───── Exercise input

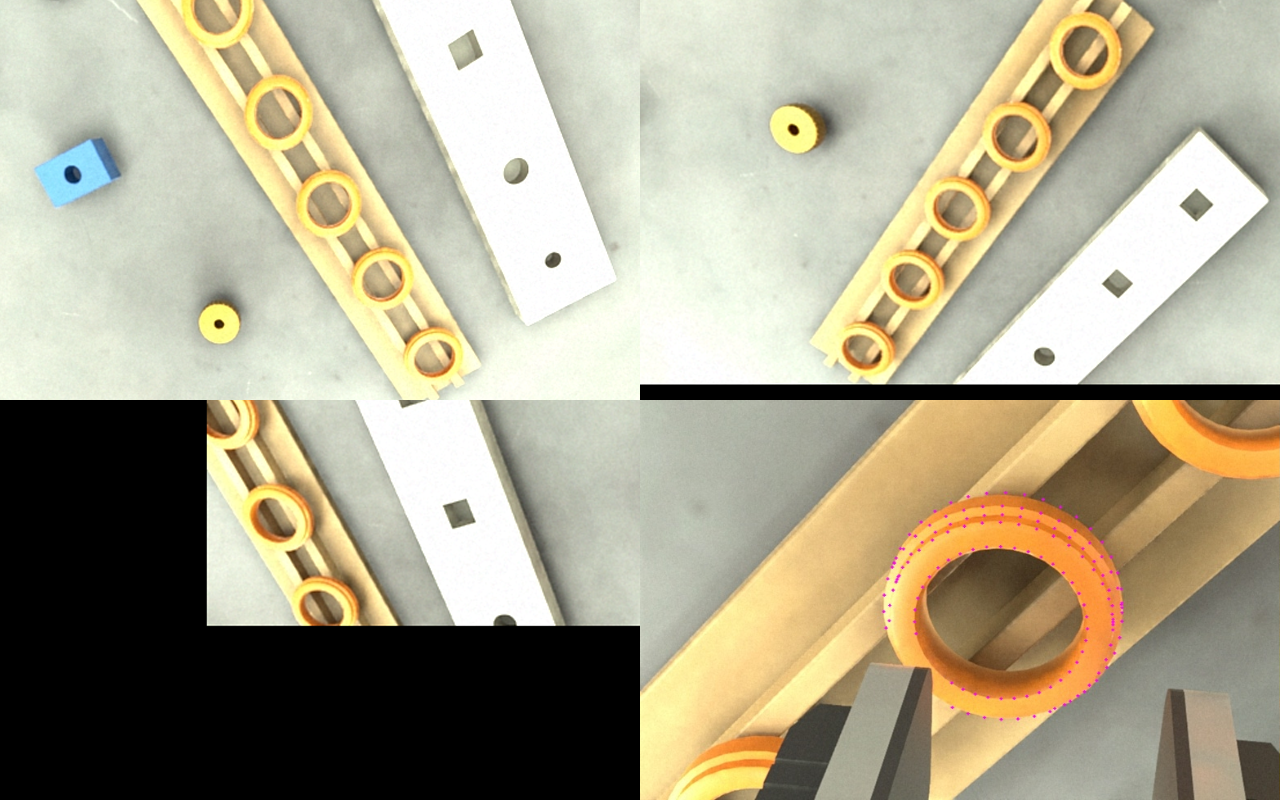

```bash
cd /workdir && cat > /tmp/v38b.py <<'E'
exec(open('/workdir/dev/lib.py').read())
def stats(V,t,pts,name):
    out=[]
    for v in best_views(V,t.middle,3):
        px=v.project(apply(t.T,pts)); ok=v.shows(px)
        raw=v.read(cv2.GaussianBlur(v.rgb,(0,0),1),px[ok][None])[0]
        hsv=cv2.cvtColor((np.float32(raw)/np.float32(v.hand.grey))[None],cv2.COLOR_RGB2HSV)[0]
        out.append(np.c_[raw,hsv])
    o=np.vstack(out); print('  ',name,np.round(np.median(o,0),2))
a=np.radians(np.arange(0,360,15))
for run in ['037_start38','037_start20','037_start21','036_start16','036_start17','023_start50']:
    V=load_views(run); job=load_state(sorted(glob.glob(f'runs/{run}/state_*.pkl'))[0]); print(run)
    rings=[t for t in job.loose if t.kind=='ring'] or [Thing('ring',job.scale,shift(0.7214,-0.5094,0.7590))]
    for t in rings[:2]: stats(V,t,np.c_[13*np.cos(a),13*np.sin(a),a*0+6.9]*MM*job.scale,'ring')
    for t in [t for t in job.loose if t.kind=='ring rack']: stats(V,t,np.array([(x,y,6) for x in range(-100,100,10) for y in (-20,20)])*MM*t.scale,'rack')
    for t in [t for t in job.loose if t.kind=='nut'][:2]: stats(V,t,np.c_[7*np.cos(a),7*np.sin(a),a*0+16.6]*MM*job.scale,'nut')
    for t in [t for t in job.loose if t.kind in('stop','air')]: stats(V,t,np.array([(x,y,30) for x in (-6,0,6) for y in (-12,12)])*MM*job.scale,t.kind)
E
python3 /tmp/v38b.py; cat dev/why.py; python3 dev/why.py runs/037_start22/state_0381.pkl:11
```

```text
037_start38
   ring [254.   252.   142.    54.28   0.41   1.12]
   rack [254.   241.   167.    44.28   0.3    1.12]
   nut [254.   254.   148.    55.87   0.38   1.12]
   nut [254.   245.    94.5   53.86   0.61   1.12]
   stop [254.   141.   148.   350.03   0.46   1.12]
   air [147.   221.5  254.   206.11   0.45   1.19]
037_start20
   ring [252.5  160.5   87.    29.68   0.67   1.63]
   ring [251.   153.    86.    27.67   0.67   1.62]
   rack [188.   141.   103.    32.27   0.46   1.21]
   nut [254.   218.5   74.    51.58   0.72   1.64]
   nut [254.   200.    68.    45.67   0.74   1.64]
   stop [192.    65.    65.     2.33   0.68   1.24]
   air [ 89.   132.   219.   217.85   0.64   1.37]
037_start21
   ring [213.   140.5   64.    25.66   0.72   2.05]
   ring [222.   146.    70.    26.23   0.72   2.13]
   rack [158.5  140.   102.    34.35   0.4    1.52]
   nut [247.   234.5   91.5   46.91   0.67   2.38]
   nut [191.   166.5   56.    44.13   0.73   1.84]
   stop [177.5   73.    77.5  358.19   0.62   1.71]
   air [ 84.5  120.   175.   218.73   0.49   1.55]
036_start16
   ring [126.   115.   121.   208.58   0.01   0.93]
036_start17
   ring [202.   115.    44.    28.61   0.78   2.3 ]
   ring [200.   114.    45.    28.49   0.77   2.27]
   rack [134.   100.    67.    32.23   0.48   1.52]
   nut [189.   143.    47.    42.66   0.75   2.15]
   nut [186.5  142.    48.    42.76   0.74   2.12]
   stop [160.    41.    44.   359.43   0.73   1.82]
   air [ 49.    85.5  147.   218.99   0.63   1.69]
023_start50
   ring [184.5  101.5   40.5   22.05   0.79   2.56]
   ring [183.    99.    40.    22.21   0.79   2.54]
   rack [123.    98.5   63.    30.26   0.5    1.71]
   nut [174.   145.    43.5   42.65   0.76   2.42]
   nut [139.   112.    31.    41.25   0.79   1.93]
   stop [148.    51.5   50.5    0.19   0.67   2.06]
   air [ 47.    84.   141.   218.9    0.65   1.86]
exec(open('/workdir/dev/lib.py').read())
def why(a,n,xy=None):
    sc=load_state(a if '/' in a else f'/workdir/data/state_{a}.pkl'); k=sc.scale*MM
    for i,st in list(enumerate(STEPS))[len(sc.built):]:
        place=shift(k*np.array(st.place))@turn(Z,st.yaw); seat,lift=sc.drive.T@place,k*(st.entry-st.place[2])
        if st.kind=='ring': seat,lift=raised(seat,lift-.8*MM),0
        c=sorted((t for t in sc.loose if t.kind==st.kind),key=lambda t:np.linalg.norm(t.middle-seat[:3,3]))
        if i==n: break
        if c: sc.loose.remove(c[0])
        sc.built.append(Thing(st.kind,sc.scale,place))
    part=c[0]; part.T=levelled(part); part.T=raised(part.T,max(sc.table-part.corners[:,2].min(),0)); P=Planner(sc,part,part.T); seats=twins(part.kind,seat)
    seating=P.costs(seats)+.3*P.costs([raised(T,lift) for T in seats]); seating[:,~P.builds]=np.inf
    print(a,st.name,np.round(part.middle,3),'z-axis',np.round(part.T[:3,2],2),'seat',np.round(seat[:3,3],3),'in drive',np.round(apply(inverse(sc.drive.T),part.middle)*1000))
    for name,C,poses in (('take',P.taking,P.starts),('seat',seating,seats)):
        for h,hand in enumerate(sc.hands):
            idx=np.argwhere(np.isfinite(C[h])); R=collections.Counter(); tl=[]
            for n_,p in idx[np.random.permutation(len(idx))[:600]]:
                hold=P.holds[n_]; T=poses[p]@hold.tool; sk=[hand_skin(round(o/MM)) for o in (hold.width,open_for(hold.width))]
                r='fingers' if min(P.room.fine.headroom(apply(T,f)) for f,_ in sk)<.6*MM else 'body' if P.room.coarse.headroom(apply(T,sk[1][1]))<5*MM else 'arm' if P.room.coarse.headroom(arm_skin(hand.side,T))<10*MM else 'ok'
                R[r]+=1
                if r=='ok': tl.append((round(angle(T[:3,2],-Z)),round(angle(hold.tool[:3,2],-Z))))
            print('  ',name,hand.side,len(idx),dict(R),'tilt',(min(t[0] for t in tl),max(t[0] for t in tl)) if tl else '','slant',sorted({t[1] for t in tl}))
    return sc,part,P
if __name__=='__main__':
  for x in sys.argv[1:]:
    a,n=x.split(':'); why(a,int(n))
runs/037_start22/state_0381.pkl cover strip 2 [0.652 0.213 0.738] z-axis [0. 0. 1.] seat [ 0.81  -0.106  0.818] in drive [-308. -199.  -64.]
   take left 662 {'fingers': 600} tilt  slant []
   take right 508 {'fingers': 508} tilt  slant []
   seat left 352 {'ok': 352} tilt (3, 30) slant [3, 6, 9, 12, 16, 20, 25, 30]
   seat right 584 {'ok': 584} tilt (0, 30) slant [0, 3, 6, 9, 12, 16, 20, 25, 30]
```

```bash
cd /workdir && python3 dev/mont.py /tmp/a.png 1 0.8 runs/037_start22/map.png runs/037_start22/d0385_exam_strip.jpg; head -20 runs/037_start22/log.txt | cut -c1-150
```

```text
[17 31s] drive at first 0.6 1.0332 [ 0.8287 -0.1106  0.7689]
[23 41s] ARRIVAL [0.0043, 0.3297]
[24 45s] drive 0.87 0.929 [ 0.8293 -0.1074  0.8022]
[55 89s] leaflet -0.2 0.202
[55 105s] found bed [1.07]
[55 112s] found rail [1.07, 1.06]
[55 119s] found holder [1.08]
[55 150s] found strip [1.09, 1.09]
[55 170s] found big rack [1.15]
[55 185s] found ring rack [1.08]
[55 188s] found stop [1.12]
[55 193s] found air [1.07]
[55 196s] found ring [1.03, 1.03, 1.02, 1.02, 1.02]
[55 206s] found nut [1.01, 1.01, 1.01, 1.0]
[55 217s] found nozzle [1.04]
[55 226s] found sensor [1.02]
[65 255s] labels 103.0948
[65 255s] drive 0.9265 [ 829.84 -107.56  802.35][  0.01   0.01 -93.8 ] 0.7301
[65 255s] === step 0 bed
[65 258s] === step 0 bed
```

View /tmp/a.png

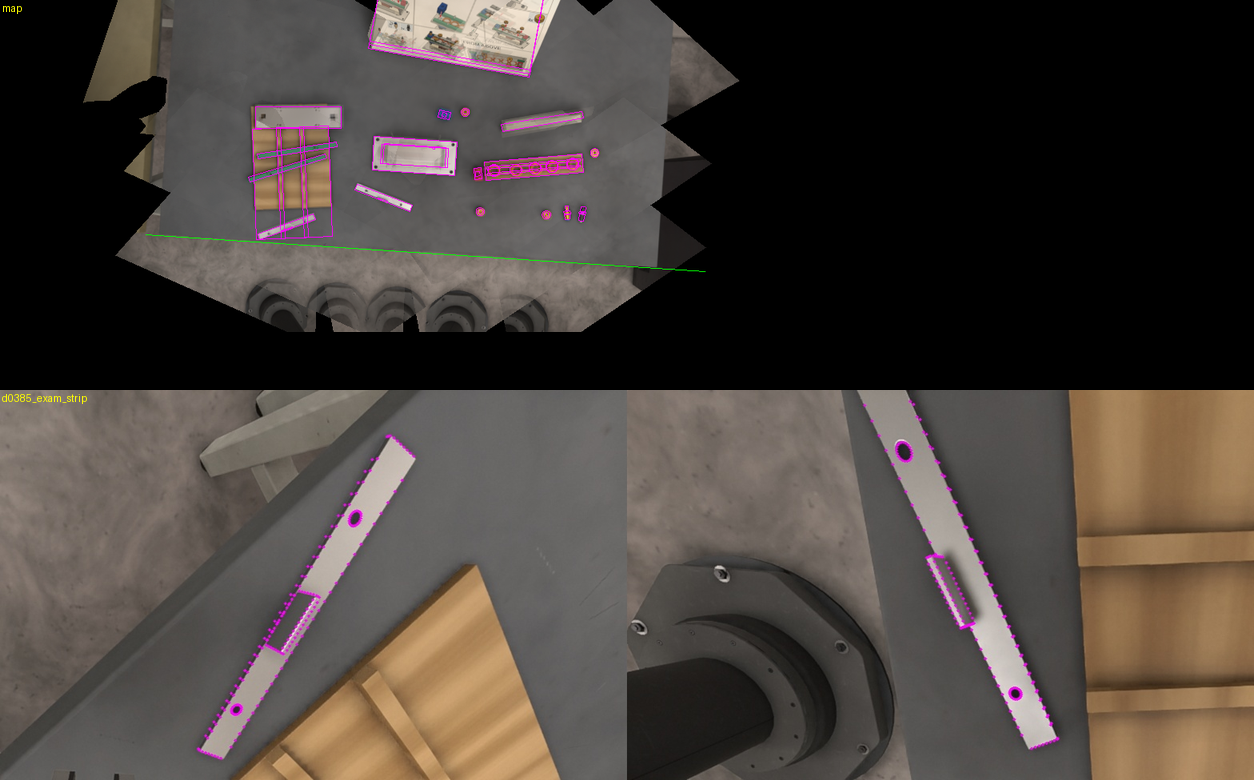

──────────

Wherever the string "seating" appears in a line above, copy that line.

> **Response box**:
    seating=P.costs(seats)+.3*P.costs([raised(T,lift) for T in seats]); seating[:,~P.builds]=np.inf
    for name,C,poses in (('take',P.taking,P.starts),('seat',seating,seats)):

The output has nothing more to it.